Even if you only get a few fans to sign up for your mailing list, it’s still something you should spend some time and money getting right, as these are the people who are sure to listen to you the most and who will likely be spending a lot of money on your art.
Building a mailing list takes time, and it may go very slowly. In order to get people to hand over their email addresses, make sure a form is featured prominently on your website, ask fans to do so on social media and at shows, and try enticing them with discounts on merch or other goodies.
These next steps are only to be attempted when you’ve already released some music, played at least a few concerts, and when you already have fans. Doing so beforehand probably won’t hurt your career, but it may be a waste of your resources.
Of all the items listed in this section, I would say that getting featured on blogs, in magazines and so on is perhaps the easiest…though please don’t think I’m saying it’s actually easy to do. In fact, it is notoriously difficult, but still not quite as hard as what’s shared below.

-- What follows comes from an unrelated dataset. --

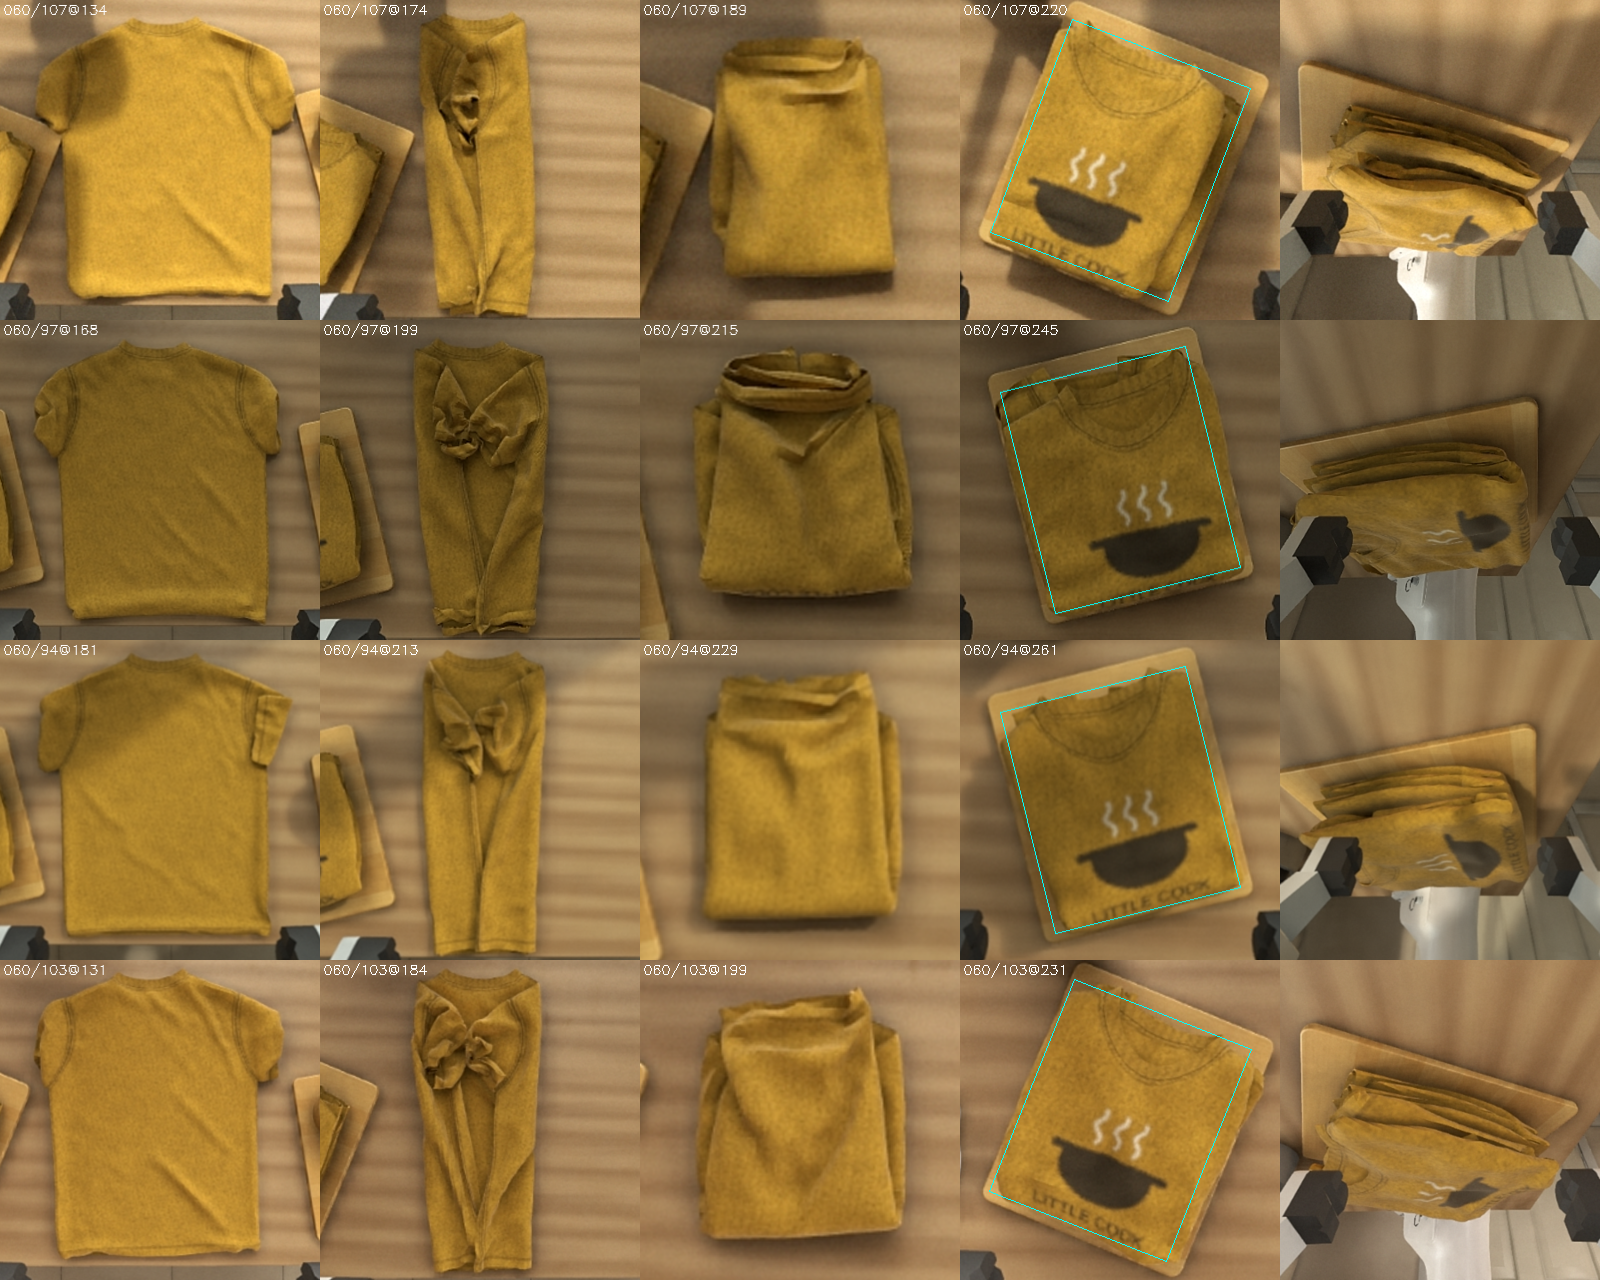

Countless music lovers still scour many tastemaking blogs daily for new bands and just-released songs, as they can’t get enough of what’s coming next. Convincing Writers to listen to your work and present it to their audience is very hard, as these people are inundated with CDs and emails non-stop, and they only have so much time to cover anyone.
You may want to stop and think long and hard about forking over hundreds, or possibly even thousands, of dollars for a Publicist, who will do all the work of reaching out to Editors and Writers for you. They will also probably have experience with writing press releases, enticing pitches, and they may have relationships with those people to begin with.
If you don’t have the money to hire someone to do this for you, it’s possible to do the work yourself, but I highly, highly encourage you to read up on best practices and how the PR world works. If you don’t, you run the risk of going about it all wrong and wasting people’s time and ending up annoying them, which won’t help your cause now or in the future.
Years ago, radio helped break artists and was the main medium people used to discover new songs and bands. Now, that role has been transferred to playlists, which are housed on streaming platforms like Spotify and Apple Music. The countless rankings that fit every occasion and mood can be played by millions of people, and if a musician can get their latest track on a very popular option, it could make all the difference.
Just like radio, though, it is very difficult to be selected, and there aren’t too many playlist makers and Editors to contact. While you may feel ready to handle all your media outreach efforts, playlisting is a totally different field, and this may be where you should spend your hard-earned money. The firms and people who have been able to forge relationships with those in decision-making positions are typically worth the high cost, as you probably won’t get anywhere on your own, sadly.
The last thing you’ll want to do as a musician just getting started is work to secure radio play. It may be especially gratifying to hear your song played on a local station or a college program, but it doesn’t mean what it used to, so I wouldn’t suggest you spend too much of your time on this until later on. I hate to say it, but very, very few acts catch their big break via radio these days.
When it comes to reaching out to DJs and Programmers, you may be able to do some of the work yourself (after researching how to do so effectively and properly, of course), but perhaps not all of it. You can perhaps handle attacking the college scene, or maybe the smaller local outlets, but you may want to consider hiring a company to help when looking at larger stations in major markets and other options, like SiriusXM and so on.